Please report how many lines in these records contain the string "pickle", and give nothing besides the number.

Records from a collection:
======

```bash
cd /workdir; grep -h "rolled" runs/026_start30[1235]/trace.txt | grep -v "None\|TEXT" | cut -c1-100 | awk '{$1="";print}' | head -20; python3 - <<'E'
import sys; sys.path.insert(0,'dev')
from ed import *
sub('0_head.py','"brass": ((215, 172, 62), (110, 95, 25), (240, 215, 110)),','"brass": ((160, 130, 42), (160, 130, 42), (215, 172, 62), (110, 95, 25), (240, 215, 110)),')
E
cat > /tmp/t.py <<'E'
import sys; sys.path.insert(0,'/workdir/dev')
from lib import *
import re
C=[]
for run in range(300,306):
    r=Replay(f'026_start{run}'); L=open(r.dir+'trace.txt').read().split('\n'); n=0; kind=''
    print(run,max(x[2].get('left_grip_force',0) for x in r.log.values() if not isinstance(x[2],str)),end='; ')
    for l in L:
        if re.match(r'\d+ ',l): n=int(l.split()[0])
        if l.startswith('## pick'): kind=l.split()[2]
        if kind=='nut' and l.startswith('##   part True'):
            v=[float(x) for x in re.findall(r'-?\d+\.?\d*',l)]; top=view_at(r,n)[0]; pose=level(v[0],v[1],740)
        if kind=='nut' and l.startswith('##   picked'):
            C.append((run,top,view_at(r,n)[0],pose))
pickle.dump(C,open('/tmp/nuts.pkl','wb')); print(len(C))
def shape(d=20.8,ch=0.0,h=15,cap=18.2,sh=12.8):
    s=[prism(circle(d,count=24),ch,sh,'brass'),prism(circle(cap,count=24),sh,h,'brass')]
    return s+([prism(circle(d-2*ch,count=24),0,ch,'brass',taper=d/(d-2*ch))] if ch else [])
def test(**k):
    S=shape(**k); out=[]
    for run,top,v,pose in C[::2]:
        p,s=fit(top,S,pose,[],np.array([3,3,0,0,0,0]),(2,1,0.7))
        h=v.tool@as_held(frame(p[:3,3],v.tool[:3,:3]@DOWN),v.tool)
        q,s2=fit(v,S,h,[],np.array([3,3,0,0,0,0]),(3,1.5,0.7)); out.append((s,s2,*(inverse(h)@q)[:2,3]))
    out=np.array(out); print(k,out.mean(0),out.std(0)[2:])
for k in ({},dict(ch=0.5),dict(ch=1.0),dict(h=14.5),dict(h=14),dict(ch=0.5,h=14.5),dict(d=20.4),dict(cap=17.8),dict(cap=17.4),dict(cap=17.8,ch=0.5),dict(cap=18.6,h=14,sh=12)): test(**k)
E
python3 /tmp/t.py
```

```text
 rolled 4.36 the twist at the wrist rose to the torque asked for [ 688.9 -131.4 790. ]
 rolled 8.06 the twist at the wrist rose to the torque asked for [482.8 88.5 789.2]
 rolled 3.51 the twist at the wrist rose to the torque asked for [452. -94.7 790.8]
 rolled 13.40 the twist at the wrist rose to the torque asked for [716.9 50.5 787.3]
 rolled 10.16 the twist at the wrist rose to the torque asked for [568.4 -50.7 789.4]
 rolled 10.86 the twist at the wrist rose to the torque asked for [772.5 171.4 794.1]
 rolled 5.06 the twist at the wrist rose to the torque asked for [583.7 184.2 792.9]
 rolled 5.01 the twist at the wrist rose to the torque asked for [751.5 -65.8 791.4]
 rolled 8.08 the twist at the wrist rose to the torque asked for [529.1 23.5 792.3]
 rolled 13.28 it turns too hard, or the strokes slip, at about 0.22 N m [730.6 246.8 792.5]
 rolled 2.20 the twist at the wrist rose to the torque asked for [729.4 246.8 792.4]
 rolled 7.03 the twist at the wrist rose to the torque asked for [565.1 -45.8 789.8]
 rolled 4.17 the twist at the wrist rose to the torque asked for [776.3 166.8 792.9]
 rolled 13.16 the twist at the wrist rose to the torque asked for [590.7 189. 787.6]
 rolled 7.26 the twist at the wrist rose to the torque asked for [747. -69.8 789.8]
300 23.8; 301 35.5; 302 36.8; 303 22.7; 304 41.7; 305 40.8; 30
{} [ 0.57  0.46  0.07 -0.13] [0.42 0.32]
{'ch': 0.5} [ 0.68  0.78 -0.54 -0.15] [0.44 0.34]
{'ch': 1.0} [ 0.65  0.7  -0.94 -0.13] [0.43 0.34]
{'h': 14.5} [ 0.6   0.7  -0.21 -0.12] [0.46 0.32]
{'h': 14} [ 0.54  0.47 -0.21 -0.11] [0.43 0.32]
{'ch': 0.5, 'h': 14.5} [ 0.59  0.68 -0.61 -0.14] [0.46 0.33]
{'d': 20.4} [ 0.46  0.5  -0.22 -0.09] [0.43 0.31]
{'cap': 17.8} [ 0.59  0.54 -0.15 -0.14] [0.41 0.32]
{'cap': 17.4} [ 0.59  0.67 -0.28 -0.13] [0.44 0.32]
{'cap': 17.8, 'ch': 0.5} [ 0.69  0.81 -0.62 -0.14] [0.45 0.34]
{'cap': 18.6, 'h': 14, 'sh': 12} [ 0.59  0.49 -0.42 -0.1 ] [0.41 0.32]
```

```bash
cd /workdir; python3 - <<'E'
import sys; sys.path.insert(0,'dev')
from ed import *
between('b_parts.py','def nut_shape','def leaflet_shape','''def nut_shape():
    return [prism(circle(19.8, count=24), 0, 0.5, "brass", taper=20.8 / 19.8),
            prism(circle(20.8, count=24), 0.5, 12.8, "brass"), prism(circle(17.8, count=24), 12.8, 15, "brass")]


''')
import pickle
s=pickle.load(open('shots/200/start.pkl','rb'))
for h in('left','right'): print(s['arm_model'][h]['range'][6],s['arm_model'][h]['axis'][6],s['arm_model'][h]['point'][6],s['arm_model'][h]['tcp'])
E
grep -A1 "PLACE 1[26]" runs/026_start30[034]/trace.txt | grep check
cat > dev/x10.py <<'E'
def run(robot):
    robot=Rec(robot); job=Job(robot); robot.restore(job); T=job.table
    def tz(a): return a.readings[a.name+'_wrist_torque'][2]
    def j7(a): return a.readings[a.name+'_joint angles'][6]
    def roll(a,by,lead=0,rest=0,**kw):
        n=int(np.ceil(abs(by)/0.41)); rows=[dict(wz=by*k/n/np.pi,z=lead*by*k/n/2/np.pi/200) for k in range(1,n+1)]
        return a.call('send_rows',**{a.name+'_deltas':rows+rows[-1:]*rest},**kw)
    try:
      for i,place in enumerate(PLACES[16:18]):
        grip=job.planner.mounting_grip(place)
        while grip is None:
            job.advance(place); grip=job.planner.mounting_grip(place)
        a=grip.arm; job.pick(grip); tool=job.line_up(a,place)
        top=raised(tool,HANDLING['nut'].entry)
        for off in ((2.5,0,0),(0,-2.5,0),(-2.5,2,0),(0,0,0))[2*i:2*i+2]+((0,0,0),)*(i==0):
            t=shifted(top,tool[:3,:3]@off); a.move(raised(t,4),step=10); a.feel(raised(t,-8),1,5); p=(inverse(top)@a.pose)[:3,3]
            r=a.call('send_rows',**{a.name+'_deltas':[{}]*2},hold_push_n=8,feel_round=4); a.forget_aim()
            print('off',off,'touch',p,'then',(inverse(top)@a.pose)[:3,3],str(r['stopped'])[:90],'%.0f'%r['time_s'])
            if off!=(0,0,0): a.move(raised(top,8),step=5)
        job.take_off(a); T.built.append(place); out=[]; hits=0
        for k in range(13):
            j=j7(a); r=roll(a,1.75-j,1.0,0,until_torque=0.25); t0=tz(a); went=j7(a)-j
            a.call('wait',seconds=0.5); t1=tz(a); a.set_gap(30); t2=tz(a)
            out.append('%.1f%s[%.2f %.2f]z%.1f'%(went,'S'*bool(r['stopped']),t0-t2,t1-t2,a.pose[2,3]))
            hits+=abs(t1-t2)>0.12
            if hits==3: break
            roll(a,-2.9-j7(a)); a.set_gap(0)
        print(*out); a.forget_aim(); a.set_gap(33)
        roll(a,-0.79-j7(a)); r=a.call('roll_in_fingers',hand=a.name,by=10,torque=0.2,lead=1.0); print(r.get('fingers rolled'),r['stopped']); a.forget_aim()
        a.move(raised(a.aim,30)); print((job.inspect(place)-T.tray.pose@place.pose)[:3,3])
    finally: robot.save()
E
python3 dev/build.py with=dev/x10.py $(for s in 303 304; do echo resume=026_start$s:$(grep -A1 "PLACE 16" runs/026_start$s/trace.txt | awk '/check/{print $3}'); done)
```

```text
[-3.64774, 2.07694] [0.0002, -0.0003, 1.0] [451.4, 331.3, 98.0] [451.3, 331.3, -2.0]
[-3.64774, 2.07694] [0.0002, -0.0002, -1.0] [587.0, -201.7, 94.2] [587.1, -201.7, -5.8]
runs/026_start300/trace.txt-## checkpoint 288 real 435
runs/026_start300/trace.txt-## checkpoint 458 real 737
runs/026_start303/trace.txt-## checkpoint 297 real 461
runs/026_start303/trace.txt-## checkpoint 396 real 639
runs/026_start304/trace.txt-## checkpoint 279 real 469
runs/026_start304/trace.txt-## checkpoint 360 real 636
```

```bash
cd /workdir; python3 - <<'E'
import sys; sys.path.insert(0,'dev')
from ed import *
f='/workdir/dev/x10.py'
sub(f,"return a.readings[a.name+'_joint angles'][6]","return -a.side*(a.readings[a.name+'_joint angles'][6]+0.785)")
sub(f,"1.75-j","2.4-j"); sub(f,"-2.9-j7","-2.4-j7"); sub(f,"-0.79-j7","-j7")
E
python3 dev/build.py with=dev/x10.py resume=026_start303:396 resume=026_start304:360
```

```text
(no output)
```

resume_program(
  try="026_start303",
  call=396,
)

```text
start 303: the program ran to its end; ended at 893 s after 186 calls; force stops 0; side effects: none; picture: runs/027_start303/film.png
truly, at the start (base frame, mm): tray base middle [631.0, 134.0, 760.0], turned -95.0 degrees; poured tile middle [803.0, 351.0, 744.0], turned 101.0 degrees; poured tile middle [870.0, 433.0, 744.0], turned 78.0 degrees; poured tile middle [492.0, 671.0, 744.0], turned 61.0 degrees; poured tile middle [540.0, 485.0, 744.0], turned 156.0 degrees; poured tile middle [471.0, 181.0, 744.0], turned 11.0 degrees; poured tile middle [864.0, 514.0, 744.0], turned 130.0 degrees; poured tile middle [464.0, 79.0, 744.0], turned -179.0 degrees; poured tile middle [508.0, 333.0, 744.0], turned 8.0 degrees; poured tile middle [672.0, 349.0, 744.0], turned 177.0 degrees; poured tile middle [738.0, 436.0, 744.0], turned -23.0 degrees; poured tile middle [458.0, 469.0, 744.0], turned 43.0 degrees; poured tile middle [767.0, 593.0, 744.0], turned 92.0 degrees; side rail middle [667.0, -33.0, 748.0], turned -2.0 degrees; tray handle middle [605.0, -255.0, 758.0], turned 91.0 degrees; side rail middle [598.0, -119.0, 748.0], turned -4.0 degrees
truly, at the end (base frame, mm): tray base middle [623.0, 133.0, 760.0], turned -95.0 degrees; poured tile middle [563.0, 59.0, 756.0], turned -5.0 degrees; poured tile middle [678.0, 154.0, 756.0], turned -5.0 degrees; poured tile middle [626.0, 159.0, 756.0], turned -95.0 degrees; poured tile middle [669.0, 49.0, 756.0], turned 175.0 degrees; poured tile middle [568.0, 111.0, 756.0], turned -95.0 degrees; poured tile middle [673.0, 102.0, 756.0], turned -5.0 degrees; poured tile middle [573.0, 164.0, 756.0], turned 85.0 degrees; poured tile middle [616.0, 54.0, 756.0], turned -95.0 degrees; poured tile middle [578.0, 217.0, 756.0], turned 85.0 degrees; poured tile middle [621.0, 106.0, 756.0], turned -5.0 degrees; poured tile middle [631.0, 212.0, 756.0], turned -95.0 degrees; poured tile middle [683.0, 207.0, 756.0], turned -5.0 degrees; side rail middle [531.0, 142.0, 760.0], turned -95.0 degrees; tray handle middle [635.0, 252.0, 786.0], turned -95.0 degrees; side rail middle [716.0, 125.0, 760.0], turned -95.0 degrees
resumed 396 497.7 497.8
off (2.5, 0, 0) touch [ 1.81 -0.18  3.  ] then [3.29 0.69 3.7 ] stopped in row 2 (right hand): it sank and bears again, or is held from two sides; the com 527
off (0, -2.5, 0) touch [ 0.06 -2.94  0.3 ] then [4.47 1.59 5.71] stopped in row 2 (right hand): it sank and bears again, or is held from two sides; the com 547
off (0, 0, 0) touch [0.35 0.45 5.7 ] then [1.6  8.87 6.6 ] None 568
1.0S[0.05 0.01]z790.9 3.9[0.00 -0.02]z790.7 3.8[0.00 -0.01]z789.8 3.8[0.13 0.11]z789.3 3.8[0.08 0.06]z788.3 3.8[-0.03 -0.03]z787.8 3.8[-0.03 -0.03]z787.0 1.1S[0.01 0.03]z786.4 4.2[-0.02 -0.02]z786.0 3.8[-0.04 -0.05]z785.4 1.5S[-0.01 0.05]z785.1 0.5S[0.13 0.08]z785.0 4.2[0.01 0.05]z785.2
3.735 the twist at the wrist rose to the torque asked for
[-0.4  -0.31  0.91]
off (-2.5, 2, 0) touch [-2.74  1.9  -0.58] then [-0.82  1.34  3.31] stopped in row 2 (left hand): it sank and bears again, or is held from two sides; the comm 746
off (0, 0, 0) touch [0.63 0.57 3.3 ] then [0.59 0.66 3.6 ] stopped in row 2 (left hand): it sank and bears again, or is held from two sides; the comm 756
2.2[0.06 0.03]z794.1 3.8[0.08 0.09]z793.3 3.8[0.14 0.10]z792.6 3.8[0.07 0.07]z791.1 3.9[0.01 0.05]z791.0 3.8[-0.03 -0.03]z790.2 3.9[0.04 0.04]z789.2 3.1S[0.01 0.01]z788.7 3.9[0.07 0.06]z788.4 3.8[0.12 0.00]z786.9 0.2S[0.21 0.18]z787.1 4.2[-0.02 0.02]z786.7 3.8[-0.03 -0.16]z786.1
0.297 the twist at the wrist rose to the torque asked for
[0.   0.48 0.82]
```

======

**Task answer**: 3